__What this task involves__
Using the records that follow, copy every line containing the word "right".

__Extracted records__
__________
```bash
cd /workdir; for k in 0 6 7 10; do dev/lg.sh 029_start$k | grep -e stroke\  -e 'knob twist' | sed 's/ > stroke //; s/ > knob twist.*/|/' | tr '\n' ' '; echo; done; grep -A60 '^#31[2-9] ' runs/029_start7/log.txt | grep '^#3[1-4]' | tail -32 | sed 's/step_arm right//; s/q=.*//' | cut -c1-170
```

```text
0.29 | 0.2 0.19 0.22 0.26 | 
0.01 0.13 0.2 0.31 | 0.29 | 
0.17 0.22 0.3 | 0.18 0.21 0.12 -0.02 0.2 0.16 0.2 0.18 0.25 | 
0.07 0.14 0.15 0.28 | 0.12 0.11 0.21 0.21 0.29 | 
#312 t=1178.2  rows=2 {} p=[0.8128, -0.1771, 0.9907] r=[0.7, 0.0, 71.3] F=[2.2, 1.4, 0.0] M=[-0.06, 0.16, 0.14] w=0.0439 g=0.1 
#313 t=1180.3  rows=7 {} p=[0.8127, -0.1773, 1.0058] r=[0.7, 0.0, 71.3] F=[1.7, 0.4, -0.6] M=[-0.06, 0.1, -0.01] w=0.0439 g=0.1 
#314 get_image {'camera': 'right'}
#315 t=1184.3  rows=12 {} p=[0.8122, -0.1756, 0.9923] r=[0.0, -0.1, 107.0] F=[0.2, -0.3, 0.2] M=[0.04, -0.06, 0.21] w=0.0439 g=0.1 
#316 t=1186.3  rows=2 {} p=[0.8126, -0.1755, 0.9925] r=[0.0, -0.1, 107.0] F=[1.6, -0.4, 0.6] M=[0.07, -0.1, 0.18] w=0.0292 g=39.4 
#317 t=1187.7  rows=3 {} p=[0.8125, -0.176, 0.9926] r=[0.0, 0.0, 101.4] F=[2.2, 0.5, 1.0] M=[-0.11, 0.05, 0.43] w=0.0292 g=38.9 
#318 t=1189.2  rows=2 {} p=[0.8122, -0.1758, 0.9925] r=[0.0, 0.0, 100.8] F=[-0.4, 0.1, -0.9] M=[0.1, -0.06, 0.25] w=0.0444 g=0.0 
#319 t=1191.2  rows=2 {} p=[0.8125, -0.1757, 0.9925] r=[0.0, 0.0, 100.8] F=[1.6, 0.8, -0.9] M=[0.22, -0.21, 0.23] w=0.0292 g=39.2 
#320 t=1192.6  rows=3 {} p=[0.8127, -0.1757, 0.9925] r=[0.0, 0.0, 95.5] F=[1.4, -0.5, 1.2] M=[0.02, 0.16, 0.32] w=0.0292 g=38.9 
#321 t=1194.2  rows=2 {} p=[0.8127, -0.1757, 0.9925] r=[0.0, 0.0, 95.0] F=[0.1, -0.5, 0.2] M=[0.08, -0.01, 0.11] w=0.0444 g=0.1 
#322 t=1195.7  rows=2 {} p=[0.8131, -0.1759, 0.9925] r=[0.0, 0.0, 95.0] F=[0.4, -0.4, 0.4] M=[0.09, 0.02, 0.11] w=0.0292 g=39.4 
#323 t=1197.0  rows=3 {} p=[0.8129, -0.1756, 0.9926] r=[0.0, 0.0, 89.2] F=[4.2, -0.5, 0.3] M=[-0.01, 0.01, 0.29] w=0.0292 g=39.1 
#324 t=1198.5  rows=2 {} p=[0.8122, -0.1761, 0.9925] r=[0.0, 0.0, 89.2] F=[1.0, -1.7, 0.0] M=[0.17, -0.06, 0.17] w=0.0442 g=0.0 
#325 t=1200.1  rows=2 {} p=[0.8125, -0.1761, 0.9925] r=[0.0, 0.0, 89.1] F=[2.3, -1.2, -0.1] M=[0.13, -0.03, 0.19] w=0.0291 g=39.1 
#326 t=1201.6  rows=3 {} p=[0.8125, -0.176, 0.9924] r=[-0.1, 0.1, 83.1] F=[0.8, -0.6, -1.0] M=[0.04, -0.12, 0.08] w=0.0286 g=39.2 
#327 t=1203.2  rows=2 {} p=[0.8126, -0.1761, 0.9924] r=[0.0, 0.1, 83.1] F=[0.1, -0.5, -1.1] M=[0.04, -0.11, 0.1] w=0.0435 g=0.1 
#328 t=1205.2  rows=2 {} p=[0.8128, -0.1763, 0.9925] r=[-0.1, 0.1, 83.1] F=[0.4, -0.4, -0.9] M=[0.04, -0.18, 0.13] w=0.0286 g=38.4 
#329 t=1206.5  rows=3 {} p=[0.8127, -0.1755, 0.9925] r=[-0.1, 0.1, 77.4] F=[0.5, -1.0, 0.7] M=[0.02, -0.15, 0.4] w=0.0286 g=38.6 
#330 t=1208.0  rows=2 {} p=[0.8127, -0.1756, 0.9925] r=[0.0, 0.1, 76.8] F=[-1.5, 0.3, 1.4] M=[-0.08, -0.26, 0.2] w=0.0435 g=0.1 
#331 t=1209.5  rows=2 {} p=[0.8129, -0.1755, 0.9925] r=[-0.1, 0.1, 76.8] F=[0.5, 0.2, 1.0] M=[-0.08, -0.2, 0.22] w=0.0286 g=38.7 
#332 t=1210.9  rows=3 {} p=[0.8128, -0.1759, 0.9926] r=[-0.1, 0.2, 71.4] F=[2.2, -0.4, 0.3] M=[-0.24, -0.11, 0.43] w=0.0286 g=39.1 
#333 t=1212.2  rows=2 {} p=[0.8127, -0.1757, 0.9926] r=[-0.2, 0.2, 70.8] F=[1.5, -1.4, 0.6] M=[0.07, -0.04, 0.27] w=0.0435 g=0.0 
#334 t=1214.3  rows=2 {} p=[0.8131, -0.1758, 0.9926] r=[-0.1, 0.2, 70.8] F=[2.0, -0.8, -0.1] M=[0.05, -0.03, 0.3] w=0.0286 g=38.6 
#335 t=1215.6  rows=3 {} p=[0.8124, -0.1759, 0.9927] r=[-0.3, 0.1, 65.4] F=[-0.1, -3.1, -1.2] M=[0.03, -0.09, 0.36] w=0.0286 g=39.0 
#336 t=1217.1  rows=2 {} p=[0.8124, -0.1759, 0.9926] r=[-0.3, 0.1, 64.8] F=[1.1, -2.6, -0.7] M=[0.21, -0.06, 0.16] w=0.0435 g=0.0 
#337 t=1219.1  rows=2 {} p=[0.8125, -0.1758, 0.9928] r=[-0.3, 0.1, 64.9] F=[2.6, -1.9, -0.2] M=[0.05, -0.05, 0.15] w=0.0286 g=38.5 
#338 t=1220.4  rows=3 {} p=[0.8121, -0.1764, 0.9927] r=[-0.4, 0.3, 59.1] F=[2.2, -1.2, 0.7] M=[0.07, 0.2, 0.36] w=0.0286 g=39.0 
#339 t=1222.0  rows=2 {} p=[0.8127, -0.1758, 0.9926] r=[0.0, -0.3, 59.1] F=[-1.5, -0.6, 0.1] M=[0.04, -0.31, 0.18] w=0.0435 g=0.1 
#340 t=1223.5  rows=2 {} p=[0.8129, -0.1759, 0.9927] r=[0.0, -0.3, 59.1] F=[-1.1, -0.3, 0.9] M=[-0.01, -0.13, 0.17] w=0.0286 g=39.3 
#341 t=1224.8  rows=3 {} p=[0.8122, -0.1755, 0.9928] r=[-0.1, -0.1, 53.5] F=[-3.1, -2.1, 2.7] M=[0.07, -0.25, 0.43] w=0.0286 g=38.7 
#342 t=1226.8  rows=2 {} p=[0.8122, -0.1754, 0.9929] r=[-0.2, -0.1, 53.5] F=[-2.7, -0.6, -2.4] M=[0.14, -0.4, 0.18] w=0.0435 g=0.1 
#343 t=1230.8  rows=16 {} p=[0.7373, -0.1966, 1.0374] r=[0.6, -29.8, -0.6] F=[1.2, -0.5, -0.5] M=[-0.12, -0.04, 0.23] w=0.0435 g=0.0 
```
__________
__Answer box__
cd /workdir; for k in 0 6 7 10; do dev/lg.sh 029_start$k | grep -e stroke\  -e 'knob twist' | sed 's/ > stroke //; s/ > knob twist.*/|/' | tr '\n' ' '; echo; done; grep -A60 '^#31[2-9] ' runs/029_start7/log.txt | grep '^#3[1-4]' | tail -32 | sed 's/step_arm right//; s/q=.*//' | cut -c1-170
#314 get_image {'camera': 'right'}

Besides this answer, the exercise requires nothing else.